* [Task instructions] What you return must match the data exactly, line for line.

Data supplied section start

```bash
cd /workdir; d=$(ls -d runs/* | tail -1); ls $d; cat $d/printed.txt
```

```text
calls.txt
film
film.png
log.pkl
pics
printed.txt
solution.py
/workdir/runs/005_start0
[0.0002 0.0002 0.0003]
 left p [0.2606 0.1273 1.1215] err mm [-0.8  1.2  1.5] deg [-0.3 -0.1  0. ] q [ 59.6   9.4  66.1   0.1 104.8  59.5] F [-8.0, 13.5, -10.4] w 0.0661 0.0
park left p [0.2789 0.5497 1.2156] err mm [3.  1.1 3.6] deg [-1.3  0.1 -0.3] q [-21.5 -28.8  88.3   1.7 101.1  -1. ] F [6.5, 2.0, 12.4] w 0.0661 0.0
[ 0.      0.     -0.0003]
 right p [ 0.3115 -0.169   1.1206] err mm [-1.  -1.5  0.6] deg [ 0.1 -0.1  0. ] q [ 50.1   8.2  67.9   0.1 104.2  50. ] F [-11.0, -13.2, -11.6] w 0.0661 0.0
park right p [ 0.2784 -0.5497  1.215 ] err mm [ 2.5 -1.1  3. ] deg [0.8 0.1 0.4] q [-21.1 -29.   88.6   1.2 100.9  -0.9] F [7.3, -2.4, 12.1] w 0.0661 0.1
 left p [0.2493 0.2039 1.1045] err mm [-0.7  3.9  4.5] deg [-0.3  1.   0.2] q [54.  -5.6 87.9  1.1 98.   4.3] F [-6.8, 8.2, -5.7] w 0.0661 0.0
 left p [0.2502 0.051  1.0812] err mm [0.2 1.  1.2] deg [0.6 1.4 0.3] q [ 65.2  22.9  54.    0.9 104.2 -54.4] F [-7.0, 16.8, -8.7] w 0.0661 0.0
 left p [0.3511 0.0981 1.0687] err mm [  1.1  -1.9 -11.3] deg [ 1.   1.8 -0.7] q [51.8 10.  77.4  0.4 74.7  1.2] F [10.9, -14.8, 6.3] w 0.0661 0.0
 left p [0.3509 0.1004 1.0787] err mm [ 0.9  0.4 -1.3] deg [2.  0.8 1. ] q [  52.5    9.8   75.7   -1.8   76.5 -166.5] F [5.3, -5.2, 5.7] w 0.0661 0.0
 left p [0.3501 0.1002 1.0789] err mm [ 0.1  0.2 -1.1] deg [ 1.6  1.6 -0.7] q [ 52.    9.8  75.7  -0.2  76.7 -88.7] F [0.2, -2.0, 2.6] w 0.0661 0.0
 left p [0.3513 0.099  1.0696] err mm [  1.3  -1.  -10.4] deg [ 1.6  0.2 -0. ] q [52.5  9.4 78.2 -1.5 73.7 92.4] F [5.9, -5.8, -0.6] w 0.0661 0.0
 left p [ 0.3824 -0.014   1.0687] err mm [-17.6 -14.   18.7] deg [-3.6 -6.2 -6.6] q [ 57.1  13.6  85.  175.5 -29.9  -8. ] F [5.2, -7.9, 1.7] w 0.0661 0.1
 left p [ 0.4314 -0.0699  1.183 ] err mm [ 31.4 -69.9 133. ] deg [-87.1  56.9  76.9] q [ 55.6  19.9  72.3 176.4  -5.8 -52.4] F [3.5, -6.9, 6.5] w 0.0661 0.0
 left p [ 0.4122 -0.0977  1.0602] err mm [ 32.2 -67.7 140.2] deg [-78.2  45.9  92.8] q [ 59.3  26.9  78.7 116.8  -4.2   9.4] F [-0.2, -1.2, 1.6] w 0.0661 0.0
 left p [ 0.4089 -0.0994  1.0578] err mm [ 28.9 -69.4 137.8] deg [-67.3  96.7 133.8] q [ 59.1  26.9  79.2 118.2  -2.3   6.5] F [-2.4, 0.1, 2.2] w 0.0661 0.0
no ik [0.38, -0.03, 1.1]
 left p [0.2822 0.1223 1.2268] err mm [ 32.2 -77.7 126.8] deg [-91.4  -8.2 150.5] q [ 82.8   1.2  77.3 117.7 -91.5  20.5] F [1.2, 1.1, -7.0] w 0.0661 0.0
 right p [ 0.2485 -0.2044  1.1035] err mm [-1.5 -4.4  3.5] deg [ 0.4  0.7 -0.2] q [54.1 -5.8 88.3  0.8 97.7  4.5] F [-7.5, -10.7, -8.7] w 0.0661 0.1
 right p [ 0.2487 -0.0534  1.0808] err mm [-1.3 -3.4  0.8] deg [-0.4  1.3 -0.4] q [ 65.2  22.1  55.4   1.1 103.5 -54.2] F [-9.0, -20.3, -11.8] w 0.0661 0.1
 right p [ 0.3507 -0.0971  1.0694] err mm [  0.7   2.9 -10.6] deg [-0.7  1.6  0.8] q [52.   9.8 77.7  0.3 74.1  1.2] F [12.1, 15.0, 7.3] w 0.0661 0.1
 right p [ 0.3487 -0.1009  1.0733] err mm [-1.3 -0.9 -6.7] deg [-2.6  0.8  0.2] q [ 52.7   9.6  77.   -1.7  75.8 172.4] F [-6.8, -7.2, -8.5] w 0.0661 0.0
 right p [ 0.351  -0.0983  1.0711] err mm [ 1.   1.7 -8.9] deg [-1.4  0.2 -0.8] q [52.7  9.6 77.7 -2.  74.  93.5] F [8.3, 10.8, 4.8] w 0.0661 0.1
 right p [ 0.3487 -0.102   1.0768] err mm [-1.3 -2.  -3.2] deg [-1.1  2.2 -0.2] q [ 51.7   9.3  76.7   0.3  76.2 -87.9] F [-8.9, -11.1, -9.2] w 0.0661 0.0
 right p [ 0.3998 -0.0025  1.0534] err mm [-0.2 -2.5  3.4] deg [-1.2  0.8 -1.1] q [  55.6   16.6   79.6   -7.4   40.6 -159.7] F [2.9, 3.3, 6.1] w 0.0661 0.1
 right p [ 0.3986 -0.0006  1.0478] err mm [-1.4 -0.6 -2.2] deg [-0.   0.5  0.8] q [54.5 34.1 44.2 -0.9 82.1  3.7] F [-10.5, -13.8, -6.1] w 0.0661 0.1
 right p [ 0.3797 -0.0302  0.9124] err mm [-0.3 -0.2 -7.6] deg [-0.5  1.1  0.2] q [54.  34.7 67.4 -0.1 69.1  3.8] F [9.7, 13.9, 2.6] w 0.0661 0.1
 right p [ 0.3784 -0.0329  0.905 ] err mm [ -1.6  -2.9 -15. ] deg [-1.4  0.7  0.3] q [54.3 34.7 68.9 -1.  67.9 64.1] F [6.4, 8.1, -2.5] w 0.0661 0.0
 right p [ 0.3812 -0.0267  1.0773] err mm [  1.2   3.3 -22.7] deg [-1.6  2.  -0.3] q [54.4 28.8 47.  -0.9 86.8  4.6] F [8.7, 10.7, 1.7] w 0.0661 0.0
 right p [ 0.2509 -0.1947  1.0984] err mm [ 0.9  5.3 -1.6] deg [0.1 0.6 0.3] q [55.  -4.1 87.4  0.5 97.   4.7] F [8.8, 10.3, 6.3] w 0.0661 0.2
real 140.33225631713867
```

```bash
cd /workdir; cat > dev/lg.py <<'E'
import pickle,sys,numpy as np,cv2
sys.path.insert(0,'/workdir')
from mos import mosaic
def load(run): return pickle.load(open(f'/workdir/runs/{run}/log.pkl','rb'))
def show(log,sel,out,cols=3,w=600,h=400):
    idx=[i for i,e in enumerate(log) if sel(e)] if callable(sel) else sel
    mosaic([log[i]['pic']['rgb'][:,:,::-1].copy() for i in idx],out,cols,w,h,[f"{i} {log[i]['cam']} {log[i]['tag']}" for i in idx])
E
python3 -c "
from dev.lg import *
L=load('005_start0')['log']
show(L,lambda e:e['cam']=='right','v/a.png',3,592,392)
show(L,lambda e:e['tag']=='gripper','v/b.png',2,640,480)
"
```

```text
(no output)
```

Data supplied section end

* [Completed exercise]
```bash
cd /workdir; d=$(ls -d runs/* | tail -1); ls $d; cat $d/printed.txt
```

```text
calls.txt
film
film.png
log.pkl
pics
printed.txt
solution.py
/workdir/runs/005_start0
[0.0002 0.0002 0.0003]
 left p [0.2606 0.1273 1.1215] err mm [-0.8  1.2  1.5] deg [-0.3 -0.1  0. ] q [ 59.6   9.4  66.1   0.1 104.8  59.5] F [-8.0, 13.5, -10.4] w 0.0661 0.0
park left p [0.2789 0.5497 1.2156] err mm [3.  1.1 3.6] deg [-1.3  0.1 -0.3] q [-21.5 -28.8  88.3   1.7 101.1  -1. ] F [6.5, 2.0, 12.4] w 0.0661 0.0
[ 0.      0.     -0.0003]
 right p [ 0.3115 -0.169   1.1206] err mm [-1.  -1.5  0.6] deg [ 0.1 -0.1  0. ] q [ 50.1   8.2  67.9   0.1 104.2  50. ] F [-11.0, -13.2, -11.6] w 0.0661 0.0
park right p [ 0.2784 -0.5497  1.215 ] err mm [ 2.5 -1.1  3. ] deg [0.8 0.1 0.4] q [-21.1 -29.   88.6   1.2 100.9  -0.9] F [7.3, -2.4, 12.1] w 0.0661 0.1
 left p [0.2493 0.2039 1.1045] err mm [-0.7  3.9  4.5] deg [-0.3  1.   0.2] q [54.  -5.6 87.9  1.1 98.   4.3] F [-6.8, 8.2, -5.7] w 0.0661 0.0
 left p [0.2502 0.051  1.0812] err mm [0.2 1.  1.2] deg [0.6 1.4 0.3] q [ 65.2  22.9  54.    0.9 104.2 -54.4] F [-7.0, 16.8, -8.7] w 0.0661 0.0
 left p [0.3511 0.0981 1.0687] err mm [  1.1  -1.9 -11.3] deg [ 1.   1.8 -0.7] q [51.8 10.  77.4  0.4 74.7  1.2] F [10.9, -14.8, 6.3] w 0.0661 0.0
 left p [0.3509 0.1004 1.0787] err mm [ 0.9  0.4 -1.3] deg [2.  0.8 1. ] q [  52.5    9.8   75.7   -1.8   76.5 -166.5] F [5.3, -5.2, 5.7] w 0.0661 0.0
 left p [0.3501 0.1002 1.0789] err mm [ 0.1  0.2 -1.1] deg [ 1.6  1.6 -0.7] q [ 52.    9.8  75.7  -0.2  76.7 -88.7] F [0.2, -2.0, 2.6] w 0.0661 0.0
 left p [0.3513 0.099  1.0696] err mm [  1.3  -1.  -10.4] deg [ 1.6  0.2 -0. ] q [52.5  9.4 78.2 -1.5 73.7 92.4] F [5.9, -5.8, -0.6] w 0.0661 0.0
 left p [ 0.3824 -0.014   1.0687] err mm [-17.6 -14.   18.7] deg [-3.6 -6.2 -6.6] q [ 57.1  13.6  85.  175.5 -29.9  -8. ] F [5.2, -7.9, 1.7] w 0.0661 0.1
 left p [ 0.4314 -0.0699  1.183 ] err mm [ 31.4 -69.9 133. ] deg [-87.1  56.9  76.9] q [ 55.6  19.9  72.3 176.4  -5.8 -52.4] F [3.5, -6.9, 6.5] w 0.0661 0.0
 left p [ 0.4122 -0.0977  1.0602] err mm [ 32.2 -67.7 140.2] deg [-78.2  45.9  92.8] q [ 59.3  26.9  78.7 116.8  -4.2   9.4] F [-0.2, -1.2, 1.6] w 0.0661 0.0
 left p [ 0.4089 -0.0994  1.0578] err mm [ 28.9 -69.4 137.8] deg [-67.3  96.7 133.8] q [ 59.1  26.9  79.2 118.2  -2.3   6.5] F [-2.4, 0.1, 2.2] w 0.0661 0.0
no ik [0.38, -0.03, 1.1]
 left p [0.2822 0.1223 1.2268] err mm [ 32.2 -77.7 126.8] deg [-91.4  -8.2 150.5] q [ 82.8   1.2  77.3 117.7 -91.5  20.5] F [1.2, 1.1, -7.0] w 0.0661 0.0
 right p [ 0.2485 -0.2044  1.1035] err mm [-1.5 -4.4  3.5] deg [ 0.4  0.7 -0.2] q [54.1 -5.8 88.3  0.8 97.7  4.5] F [-7.5, -10.7, -8.7] w 0.0661 0.1
 right p [ 0.2487 -0.0534  1.0808] err mm [-1.3 -3.4  0.8] deg [-0.4  1.3 -0.4] q [ 65.2  22.1  55.4   1.1 103.5 -54.2] F [-9.0, -20.3, -11.8] w 0.0661 0.1
 right p [ 0.3507 -0.0971  1.0694] err mm [  0.7   2.9 -10.6] deg [-0.7  1.6  0.8] q [52.   9.8 77.7  0.3 74.1  1.2] F [12.1, 15.0, 7.3] w 0.0661 0.1
 right p [ 0.3487 -0.1009  1.0733] err mm [-1.3 -0.9 -6.7] deg [-2.6  0.8  0.2] q [ 52.7   9.6  77.   -1.7  75.8 172.4] F [-6.8, -7.2, -8.5] w 0.0661 0.0
 right p [ 0.351  -0.0983  1.0711] err mm [ 1.   1.7 -8.9] deg [-1.4  0.2 -0.8] q [52.7  9.6 77.7 -2.  74.  93.5] F [8.3, 10.8, 4.8] w 0.0661 0.1
 right p [ 0.3487 -0.102   1.0768] err mm [-1.3 -2.  -3.2] deg [-1.1  2.2 -0.2] q [ 51.7   9.3  76.7   0.3  76.2 -87.9] F [-8.9, -11.1, -9.2] w 0.0661 0.0
 right p [ 0.3998 -0.0025  1.0534] err mm [-0.2 -2.5  3.4] deg [-1.2  0.8 -1.1] q [  55.6   16.6   79.6   -7.4   40.6 -159.7] F [2.9, 3.3, 6.1] w 0.0661 0.1
 right p [ 0.3986 -0.0006  1.0478] err mm [-1.4 -0.6 -2.2] deg [-0.   0.5  0.8] q [54.5 34.1 44.2 -0.9 82.1  3.7] F [-10.5, -13.8, -6.1] w 0.0661 0.1
 right p [ 0.3797 -0.0302  0.9124] err mm [-0.3 -0.2 -7.6] deg [-0.5  1.1  0.2] q [54.  34.7 67.4 -0.1 69.1  3.8] F [9.7, 13.9, 2.6] w 0.0661 0.1
 right p [ 0.3784 -0.0329  0.905 ] err mm [ -1.6  -2.9 -15. ] deg [-1.4  0.7  0.3] q [54.3 34.7 68.9 -1.  67.9 64.1] F [6.4, 8.1, -2.5] w 0.0661 0.0
 right p [ 0.3812 -0.0267  1.0773] err mm [  1.2   3.3 -22.7] deg [-1.6  2.  -0.3] q [54.4 28.8 47.  -0.9 86.8  4.6] F [8.7, 10.7, 1.7] w 0.0661 0.0
 right p [ 0.2509 -0.1947  1.0984] err mm [ 0.9  5.3 -1.6] deg [0.1 0.6 0.3] q [55.  -4.1 87.4  0.5 97.   4.7] F [8.8, 10.3, 6.3] w 0.0661 0.2
real 140.33225631713867
```

```bash
cd /workdir; cat > dev/lg.py <<'E'
import pickle,sys,numpy as np,cv2
sys.path.insert(0,'/workdir')
from mos import mosaic
def load(run): return pickle.load(open(f'/workdir/runs/{run}/log.pkl','rb'))
def show(log,sel,out,cols=3,w=600,h=400):
    idx=[i for i,e in enumerate(log) if sel(e)] if callable(sel) else sel
    mosaic([log[i]['pic']['rgb'][:,:,::-1].copy() for i in idx],out,cols,w,h,[f"{i} {log[i]['cam']} {log[i]['tag']}" for i in idx])
E
python3 -c "
from dev.lg import *
L=load('005_start0')['log']
show(L,lambda e:e['cam']=='right','v/a.png',3,592,392)
show(L,lambda e:e['tag']=='gripper','v/b.png',2,640,480)
"
```

```text
(no output)
```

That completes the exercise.